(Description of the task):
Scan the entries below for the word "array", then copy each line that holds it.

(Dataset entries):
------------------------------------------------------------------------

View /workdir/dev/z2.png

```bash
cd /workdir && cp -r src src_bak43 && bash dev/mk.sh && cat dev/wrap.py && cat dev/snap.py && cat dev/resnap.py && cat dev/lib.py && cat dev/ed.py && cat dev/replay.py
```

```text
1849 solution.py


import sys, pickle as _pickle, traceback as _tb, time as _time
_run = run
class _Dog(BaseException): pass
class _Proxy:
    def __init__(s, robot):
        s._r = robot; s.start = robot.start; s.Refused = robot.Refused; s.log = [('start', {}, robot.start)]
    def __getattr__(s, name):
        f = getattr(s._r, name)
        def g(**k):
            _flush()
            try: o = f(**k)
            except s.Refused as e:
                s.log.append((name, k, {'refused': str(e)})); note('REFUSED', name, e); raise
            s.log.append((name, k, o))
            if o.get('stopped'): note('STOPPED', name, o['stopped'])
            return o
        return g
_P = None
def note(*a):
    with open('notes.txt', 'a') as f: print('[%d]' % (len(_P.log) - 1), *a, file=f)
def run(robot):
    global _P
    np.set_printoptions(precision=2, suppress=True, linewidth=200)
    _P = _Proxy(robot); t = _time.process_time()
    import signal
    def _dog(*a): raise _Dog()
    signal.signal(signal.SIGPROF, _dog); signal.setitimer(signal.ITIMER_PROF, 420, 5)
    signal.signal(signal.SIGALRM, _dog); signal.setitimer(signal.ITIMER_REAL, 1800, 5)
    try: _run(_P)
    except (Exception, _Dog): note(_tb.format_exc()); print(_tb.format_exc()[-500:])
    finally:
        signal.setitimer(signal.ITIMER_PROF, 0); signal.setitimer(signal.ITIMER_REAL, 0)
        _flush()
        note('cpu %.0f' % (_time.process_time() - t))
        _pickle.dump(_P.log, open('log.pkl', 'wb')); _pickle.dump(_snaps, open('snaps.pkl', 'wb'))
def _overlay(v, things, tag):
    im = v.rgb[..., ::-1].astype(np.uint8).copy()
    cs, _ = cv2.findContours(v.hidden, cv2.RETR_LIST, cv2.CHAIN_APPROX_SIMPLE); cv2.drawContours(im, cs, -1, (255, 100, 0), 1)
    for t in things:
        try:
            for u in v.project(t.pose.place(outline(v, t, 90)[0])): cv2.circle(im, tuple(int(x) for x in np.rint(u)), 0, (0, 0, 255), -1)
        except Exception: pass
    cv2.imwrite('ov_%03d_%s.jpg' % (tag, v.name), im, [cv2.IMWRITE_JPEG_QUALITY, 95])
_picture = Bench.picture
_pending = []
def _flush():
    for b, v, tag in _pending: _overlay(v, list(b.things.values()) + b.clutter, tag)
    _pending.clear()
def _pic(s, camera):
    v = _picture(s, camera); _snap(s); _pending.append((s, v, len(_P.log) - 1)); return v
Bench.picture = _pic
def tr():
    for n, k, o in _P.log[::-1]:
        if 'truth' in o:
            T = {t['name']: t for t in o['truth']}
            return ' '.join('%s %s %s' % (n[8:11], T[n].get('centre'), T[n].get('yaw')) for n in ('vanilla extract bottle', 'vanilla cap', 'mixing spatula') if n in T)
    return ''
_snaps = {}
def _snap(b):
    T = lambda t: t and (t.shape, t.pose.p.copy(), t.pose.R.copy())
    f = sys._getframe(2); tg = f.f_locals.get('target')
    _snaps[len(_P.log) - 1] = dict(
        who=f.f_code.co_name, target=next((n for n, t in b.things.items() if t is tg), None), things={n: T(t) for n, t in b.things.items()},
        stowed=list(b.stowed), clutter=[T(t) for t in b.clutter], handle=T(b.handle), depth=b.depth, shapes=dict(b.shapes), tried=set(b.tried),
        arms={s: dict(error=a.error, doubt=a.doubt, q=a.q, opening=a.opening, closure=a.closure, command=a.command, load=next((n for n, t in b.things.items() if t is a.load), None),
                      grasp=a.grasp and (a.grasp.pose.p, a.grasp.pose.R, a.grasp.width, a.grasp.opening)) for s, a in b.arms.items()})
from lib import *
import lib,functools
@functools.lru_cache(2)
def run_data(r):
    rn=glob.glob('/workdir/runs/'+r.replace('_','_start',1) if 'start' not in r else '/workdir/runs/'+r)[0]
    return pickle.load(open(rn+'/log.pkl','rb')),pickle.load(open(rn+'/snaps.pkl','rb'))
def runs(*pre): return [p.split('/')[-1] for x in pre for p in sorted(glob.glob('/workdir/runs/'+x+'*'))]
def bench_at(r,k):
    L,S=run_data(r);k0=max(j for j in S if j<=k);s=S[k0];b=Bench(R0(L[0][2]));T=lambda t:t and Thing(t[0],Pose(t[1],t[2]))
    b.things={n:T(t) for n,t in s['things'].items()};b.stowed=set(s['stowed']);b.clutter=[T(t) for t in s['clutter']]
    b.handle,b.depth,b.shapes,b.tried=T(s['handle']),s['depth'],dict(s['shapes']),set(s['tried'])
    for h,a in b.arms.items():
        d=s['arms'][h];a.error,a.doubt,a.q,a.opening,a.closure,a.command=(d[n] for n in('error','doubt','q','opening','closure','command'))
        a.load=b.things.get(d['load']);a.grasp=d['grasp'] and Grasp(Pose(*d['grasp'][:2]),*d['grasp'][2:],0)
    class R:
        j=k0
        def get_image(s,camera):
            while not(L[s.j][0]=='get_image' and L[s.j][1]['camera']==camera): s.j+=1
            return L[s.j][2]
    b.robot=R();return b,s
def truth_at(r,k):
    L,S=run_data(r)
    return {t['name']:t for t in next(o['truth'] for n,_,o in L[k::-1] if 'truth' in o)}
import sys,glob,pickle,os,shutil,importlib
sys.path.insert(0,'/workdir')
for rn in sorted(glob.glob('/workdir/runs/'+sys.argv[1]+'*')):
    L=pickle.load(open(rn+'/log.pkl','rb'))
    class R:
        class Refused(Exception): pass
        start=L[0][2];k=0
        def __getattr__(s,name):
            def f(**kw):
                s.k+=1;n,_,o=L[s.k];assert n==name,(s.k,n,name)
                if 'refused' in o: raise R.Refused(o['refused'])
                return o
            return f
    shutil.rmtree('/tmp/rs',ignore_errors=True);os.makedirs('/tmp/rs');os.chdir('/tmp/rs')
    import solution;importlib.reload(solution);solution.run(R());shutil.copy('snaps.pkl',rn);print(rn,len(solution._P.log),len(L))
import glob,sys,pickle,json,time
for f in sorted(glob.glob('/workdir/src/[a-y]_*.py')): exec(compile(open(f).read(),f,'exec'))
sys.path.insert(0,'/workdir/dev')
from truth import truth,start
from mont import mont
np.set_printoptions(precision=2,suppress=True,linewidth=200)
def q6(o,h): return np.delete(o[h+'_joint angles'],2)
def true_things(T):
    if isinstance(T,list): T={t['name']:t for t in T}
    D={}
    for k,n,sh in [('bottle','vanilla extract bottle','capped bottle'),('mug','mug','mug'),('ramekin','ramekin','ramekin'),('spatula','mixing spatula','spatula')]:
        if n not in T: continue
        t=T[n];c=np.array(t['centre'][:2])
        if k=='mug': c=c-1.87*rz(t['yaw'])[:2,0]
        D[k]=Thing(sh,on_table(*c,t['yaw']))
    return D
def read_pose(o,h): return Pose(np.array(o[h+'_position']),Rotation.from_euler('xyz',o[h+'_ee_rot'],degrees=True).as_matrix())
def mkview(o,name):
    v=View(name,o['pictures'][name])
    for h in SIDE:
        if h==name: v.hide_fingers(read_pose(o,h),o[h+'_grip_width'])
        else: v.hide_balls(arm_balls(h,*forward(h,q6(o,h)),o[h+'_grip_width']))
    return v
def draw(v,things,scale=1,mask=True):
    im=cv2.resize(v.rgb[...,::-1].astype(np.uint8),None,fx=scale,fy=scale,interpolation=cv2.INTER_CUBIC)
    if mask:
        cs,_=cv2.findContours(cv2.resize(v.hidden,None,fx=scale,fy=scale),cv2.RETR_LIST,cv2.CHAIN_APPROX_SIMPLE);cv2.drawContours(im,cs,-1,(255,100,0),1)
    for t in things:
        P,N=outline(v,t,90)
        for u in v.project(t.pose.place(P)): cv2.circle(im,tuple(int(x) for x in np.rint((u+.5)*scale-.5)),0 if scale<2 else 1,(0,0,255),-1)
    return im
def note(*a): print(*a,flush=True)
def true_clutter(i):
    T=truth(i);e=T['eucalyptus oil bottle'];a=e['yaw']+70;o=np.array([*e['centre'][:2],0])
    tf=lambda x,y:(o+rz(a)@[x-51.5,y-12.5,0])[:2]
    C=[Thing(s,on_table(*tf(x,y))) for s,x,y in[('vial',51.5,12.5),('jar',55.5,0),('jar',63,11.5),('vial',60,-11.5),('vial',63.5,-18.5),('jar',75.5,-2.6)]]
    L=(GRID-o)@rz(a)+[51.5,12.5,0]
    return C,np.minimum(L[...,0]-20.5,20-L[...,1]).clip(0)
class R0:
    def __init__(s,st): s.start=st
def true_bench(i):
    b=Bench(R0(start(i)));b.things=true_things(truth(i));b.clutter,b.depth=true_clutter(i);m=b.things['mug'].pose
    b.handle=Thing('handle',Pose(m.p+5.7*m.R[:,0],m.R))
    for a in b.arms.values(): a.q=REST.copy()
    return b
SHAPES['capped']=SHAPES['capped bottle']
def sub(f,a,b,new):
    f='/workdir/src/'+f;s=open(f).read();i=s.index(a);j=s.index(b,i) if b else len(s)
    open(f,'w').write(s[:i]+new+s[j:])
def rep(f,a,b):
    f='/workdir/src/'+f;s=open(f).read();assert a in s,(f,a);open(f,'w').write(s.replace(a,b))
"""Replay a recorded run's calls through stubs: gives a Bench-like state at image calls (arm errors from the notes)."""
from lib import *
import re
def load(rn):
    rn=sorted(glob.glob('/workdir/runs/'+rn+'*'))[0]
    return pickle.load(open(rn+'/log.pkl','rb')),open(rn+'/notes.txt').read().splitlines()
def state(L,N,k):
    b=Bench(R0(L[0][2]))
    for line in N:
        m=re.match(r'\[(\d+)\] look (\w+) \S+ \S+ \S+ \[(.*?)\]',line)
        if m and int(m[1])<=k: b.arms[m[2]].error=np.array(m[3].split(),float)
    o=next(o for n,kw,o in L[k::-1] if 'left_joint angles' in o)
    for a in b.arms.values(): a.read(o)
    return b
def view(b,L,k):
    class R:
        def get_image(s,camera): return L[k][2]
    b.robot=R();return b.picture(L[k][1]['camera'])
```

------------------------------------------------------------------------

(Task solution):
        t=T[n];c=np.array(t['centre'][:2])
def read_pose(o,h): return Pose(np.array(o[h+'_position']),Rotation.from_euler('xyz',o[h+'_ee_rot'],degrees=True).as_matrix())
    T=truth(i);e=T['eucalyptus oil bottle'];a=e['yaw']+70;o=np.array([*e['centre'][:2],0])
        if m and int(m[1])<=k: b.arms[m[2]].error=np.array(m[3].split(),float)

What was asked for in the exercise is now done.